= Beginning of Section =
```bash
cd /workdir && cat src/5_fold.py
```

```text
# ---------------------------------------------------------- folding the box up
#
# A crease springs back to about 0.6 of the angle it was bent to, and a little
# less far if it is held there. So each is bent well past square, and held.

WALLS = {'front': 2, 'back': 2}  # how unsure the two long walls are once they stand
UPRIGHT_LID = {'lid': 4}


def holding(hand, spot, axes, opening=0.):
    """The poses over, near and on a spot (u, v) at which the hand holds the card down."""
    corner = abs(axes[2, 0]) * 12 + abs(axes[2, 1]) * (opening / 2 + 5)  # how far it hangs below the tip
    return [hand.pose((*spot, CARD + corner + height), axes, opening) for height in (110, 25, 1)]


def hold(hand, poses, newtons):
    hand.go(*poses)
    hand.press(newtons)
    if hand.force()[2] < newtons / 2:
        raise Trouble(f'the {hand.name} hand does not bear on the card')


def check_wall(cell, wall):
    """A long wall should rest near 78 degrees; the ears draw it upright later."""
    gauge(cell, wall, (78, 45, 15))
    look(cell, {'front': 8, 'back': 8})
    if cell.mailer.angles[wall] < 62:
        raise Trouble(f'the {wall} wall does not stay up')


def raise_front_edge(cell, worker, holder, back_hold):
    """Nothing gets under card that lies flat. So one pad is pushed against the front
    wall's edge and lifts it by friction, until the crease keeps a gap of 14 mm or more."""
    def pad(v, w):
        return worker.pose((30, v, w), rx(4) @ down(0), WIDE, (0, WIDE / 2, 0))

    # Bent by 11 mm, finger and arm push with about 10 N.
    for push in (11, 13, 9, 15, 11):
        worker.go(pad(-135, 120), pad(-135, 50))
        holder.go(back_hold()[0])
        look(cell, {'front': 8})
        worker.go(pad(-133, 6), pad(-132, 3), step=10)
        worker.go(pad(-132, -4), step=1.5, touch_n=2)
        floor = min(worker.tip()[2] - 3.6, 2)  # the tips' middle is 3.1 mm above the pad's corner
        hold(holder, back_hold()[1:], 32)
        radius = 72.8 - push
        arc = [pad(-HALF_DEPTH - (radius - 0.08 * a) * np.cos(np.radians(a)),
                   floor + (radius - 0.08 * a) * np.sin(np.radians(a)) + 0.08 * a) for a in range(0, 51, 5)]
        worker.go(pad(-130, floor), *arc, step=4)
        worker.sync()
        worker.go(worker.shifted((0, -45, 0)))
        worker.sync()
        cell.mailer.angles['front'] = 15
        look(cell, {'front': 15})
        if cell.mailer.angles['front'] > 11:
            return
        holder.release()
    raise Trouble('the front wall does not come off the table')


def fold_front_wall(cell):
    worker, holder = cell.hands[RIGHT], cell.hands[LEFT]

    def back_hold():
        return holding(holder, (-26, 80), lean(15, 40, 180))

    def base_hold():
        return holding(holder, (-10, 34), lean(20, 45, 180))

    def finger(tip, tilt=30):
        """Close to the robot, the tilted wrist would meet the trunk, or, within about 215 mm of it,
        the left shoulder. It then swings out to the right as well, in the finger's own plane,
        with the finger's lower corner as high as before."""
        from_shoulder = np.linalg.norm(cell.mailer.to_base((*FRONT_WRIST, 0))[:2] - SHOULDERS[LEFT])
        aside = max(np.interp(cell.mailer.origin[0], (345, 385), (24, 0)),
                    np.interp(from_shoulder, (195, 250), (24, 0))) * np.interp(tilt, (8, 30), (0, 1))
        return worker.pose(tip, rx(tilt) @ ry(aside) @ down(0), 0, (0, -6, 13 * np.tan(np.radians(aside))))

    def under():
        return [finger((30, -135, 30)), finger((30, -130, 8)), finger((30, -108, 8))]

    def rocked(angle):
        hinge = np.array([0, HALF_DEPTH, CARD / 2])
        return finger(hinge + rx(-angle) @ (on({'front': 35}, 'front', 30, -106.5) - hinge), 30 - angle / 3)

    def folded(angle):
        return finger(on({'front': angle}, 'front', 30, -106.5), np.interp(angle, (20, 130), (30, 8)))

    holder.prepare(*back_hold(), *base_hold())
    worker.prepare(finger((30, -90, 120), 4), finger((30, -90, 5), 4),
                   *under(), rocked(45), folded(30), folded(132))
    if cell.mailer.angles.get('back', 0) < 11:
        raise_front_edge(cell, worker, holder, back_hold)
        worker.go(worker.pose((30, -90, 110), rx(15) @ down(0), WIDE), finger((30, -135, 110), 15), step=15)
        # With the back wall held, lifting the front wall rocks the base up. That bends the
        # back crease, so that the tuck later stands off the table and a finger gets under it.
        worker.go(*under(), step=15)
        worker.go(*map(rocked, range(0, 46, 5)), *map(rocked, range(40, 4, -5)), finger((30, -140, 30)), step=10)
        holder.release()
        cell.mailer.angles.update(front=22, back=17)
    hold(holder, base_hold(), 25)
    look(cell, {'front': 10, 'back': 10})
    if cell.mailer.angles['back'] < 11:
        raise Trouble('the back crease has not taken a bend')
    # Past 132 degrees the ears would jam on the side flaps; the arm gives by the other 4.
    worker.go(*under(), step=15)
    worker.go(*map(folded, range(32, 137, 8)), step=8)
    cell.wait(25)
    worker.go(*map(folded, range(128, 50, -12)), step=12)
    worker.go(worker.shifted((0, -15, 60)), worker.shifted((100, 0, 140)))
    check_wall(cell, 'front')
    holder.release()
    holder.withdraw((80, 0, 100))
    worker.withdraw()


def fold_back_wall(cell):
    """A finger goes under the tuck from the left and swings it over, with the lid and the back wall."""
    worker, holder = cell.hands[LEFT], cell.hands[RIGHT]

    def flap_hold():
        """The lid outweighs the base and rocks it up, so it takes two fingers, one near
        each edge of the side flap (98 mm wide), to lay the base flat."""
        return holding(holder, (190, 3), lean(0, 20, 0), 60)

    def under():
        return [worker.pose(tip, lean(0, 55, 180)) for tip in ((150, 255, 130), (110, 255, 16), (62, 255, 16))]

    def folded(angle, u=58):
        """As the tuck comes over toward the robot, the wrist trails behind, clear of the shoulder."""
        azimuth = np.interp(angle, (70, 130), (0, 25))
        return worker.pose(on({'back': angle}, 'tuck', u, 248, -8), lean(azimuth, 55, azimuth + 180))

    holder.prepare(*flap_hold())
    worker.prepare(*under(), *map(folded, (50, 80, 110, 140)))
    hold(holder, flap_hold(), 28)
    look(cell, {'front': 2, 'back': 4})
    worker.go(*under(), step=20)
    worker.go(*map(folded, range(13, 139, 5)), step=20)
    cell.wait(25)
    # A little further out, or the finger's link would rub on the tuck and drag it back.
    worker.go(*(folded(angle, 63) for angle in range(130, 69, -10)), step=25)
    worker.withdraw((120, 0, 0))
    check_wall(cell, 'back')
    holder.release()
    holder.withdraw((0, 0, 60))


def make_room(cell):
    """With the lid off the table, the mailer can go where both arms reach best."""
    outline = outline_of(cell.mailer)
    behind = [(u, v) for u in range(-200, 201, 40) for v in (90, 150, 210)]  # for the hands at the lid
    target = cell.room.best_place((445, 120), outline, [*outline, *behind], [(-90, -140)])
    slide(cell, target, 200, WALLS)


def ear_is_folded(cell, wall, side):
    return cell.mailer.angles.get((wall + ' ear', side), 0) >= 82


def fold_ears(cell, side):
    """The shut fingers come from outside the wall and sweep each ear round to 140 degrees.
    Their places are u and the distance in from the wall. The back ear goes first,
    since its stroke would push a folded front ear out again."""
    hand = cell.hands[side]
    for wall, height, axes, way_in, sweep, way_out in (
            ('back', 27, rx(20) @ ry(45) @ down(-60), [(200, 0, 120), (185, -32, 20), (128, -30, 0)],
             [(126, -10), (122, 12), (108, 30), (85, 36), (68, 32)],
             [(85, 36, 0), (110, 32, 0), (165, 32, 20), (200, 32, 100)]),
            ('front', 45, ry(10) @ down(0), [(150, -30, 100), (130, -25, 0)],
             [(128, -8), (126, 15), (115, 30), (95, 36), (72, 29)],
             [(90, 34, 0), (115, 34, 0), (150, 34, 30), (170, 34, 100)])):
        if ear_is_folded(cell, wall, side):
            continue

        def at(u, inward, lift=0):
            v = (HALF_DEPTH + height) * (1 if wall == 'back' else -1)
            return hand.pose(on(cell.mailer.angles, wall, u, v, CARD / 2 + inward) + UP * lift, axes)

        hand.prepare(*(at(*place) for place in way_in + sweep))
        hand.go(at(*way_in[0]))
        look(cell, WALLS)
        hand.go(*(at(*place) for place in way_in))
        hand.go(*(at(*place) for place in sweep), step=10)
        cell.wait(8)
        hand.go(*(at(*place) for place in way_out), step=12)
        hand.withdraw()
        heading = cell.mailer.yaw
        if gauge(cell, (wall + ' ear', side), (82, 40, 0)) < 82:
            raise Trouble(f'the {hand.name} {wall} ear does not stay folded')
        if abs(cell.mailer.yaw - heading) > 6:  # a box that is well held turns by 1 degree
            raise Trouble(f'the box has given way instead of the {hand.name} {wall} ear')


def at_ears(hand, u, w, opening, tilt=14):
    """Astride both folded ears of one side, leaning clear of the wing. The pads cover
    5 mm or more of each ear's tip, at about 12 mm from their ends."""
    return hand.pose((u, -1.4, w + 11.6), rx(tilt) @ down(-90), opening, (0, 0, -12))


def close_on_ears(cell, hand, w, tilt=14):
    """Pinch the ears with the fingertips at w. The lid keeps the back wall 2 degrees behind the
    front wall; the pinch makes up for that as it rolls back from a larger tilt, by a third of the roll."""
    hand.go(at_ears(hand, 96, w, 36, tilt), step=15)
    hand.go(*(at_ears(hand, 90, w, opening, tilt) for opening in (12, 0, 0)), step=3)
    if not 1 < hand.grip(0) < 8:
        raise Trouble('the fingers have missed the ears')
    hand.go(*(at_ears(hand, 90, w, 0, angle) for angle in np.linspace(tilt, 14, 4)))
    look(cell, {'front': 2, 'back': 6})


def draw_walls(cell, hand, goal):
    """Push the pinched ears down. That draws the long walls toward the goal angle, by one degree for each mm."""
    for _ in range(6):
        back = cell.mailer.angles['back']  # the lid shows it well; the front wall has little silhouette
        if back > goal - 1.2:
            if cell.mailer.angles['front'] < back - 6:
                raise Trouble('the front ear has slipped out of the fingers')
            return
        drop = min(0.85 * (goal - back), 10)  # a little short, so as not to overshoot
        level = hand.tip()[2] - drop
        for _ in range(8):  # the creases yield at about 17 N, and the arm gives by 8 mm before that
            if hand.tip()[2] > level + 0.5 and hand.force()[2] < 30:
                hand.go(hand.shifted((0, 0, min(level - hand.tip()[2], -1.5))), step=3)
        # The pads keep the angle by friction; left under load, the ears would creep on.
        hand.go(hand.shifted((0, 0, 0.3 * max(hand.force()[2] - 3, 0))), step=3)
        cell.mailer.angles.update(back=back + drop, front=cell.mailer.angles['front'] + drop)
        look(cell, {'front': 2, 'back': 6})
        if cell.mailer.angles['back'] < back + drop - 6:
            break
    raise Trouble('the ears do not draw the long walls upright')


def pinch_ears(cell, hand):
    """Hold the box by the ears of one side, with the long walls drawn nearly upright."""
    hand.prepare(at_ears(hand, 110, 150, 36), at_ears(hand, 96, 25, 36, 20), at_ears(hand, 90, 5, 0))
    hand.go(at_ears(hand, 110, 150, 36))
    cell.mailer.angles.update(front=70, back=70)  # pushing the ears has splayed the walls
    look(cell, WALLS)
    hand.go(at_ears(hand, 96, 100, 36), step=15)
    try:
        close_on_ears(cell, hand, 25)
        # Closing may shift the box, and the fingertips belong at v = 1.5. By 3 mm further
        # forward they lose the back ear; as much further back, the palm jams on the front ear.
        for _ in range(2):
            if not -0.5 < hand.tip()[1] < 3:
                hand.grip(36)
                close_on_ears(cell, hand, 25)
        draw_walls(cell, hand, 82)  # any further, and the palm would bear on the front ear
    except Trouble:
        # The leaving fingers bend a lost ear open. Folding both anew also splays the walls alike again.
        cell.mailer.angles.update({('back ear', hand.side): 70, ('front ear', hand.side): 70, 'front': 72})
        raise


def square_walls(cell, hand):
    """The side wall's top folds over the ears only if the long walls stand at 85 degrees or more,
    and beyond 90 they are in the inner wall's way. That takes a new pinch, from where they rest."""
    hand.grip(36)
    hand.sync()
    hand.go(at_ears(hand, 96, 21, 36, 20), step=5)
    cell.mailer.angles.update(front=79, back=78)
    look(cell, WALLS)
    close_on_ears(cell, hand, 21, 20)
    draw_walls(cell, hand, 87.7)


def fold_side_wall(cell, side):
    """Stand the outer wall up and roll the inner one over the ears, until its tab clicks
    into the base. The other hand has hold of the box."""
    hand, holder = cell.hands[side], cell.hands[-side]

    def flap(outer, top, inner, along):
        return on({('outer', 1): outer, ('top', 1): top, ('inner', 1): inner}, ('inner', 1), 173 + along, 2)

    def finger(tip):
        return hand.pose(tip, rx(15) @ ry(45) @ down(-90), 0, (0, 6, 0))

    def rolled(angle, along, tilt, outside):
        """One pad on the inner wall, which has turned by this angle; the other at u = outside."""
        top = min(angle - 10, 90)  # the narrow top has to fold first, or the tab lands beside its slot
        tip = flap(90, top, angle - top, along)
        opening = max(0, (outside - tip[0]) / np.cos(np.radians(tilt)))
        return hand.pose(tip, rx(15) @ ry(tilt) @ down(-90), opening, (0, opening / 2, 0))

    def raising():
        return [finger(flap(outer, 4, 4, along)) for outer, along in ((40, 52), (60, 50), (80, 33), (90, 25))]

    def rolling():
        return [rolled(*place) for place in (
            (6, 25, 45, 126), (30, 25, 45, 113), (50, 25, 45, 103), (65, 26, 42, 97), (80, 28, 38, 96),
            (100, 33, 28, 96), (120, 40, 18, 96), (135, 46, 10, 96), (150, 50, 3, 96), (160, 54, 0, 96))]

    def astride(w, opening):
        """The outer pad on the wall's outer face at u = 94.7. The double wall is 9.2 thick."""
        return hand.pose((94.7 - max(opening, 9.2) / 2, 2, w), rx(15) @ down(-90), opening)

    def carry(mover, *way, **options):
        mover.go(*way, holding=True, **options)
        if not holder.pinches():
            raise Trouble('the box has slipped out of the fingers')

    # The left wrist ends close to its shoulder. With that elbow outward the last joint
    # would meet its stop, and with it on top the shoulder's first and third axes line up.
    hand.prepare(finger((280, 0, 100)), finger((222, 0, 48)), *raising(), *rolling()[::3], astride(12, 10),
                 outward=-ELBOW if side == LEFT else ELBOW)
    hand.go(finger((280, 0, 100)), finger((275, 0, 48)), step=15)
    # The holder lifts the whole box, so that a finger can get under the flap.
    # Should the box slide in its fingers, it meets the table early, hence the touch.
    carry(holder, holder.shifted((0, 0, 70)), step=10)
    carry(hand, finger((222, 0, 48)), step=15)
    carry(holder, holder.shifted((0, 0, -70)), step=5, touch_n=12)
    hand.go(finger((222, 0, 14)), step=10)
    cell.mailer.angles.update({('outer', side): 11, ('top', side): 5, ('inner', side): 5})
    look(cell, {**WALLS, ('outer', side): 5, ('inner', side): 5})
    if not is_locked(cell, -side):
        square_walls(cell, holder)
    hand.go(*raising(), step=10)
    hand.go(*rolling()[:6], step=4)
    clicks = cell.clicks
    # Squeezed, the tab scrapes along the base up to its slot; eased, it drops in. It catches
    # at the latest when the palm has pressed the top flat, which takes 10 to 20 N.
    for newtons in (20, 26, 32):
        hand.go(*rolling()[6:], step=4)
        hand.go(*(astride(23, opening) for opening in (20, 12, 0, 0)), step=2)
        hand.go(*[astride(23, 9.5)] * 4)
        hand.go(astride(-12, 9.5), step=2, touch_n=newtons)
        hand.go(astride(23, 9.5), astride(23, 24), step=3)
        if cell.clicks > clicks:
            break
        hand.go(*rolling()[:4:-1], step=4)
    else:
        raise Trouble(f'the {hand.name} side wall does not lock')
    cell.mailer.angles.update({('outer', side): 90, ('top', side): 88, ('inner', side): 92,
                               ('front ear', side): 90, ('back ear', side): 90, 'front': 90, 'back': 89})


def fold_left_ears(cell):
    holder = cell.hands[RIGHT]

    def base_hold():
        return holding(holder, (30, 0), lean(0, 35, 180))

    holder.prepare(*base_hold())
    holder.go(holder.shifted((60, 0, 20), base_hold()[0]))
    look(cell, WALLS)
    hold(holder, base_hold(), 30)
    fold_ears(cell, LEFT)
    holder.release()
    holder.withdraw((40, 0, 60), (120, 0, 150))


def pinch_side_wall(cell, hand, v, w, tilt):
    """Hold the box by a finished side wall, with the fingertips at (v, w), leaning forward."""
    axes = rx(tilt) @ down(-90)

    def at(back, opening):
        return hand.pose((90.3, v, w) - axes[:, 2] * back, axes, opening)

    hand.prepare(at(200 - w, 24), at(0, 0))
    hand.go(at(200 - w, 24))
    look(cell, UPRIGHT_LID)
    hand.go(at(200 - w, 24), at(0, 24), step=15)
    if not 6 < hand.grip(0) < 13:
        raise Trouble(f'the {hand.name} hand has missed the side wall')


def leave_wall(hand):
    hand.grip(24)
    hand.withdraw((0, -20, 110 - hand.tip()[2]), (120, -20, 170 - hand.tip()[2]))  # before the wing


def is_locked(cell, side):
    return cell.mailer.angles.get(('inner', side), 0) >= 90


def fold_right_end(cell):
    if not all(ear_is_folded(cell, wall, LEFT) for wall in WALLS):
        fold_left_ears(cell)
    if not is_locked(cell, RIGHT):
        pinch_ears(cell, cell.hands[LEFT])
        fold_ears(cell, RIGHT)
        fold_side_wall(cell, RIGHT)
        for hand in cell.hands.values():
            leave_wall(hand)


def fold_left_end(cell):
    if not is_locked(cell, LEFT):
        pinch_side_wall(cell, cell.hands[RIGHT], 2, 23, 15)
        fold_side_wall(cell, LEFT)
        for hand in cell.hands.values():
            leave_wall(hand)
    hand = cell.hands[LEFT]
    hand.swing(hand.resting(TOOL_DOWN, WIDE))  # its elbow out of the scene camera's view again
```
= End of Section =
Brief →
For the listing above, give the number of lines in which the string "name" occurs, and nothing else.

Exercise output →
5